On the longer-term horizon, he says his team’s 10-year approach includes slightly more volatility in emerging markets versus developed markets from a performance standpoint, but also potentially higher returns. So while he wouldn’t recommend 50% of a portfolio to be held in EM stocks, he says they are a good diversifier that can potentially boost performance.

“I think as an investor you want to be a little measured and dynamic when weighted toward emerging markets,” he said. “If there’s a period like now where there’s probably some headwinds, you want to be a little less exposed to EM, and as things look better, you want to expose that to emerging markets.”

While high passive risk makes a lot of sense for developed countries where markets are efficient, Greenberg says that disparities between regions and countries within emerging markets can affect the ability to make calls at the country, region or even stock level. makes it more important. He further said that independent research and having a ground boot that can run on the factory floor and meet management face-to-face is key to uncovering investment opportunities in emerging markets.

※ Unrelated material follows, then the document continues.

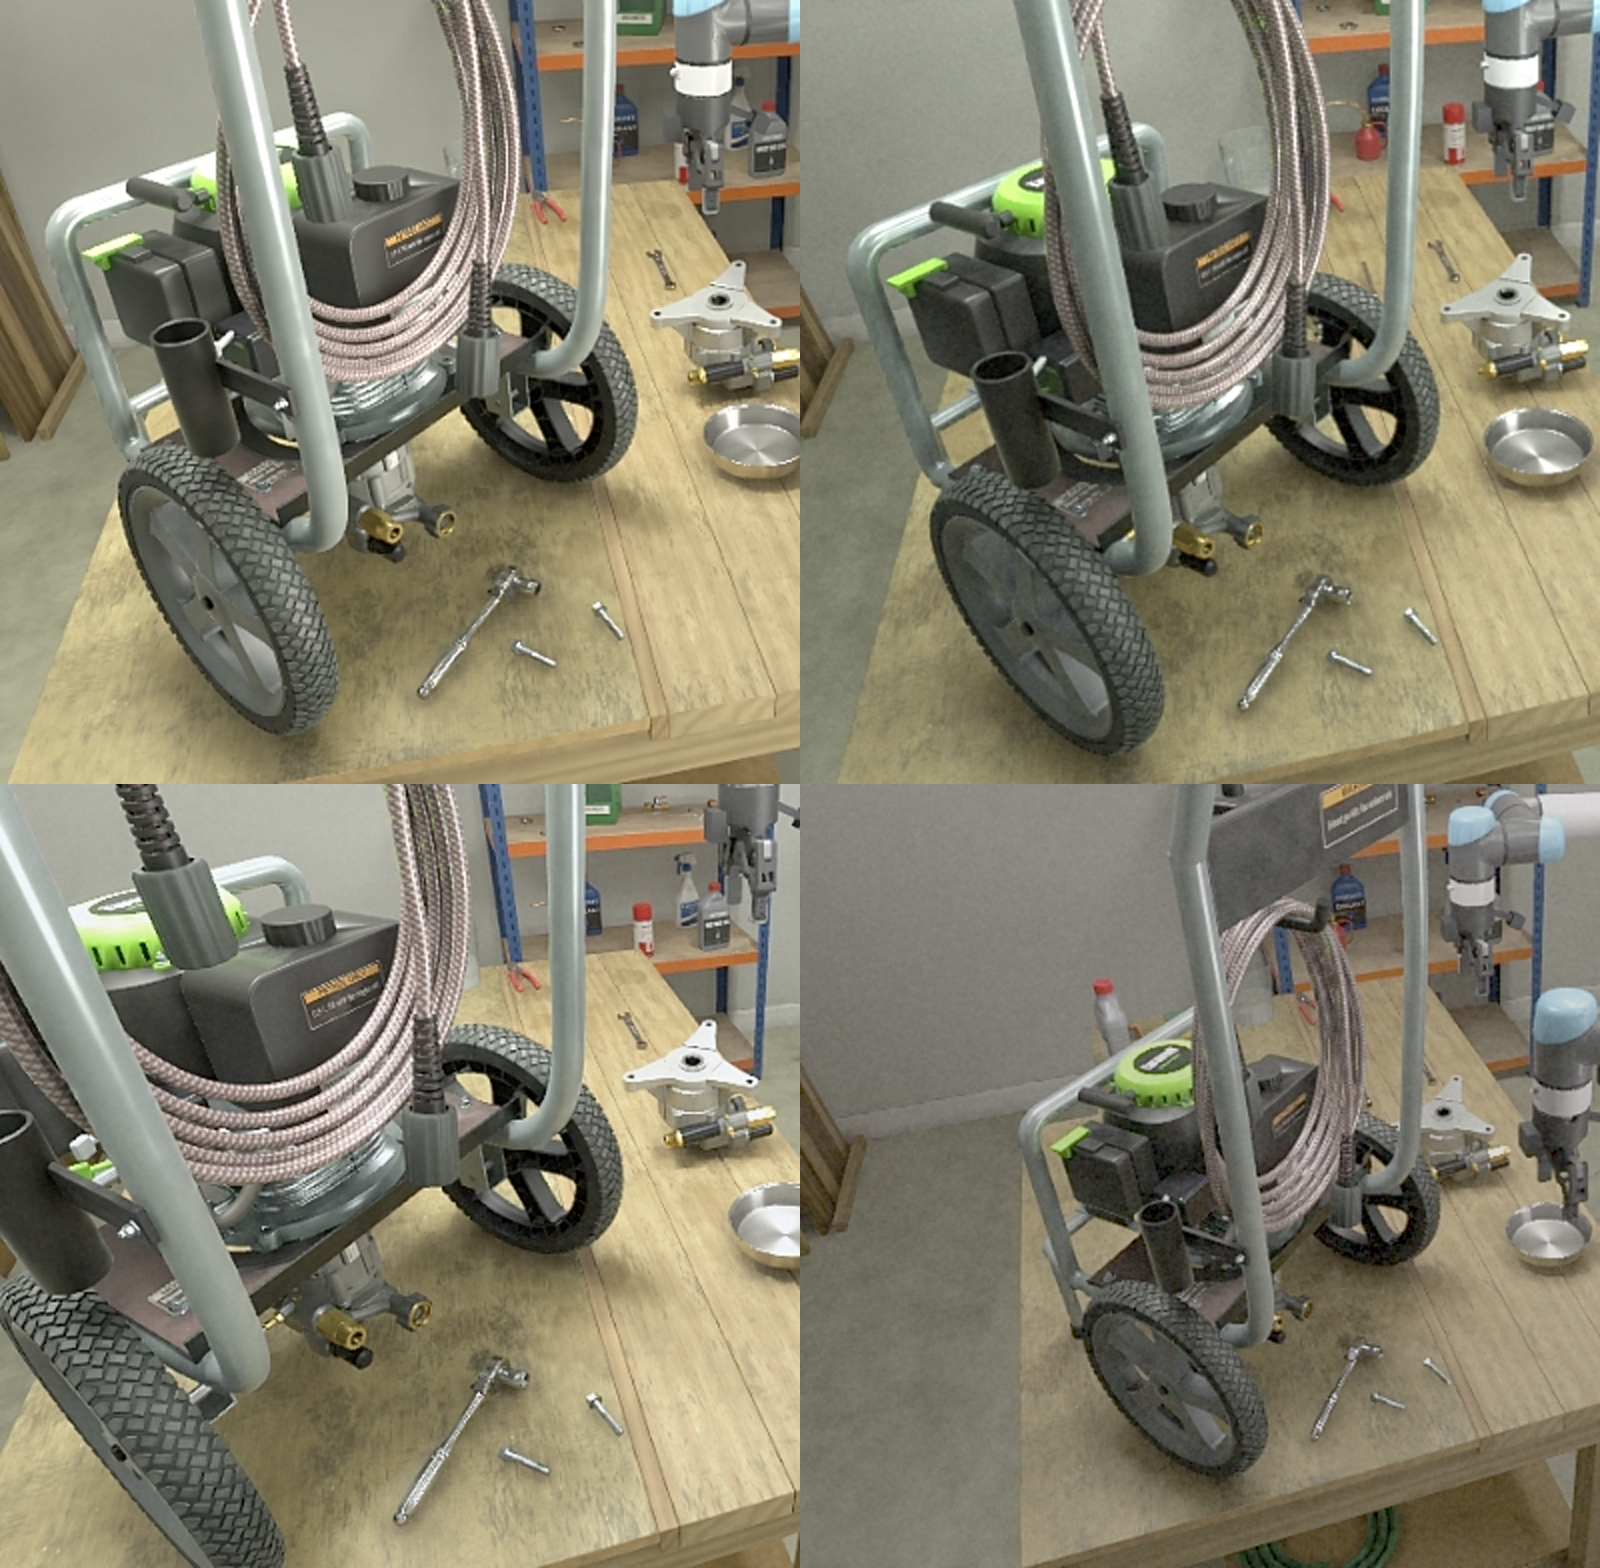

Given the current volatility in the markets, he says the risk of underweight in emerging markets as a whole may make sense in the short term, although he says the allocation should not be zero in the medium to long term. Structural risk diversification and return growth for emerging markets makes sense from the perspective. Some of these countries have a growing consumer class, better demographics than some developed markets, and a material improvement in the quality and independence of their institutions.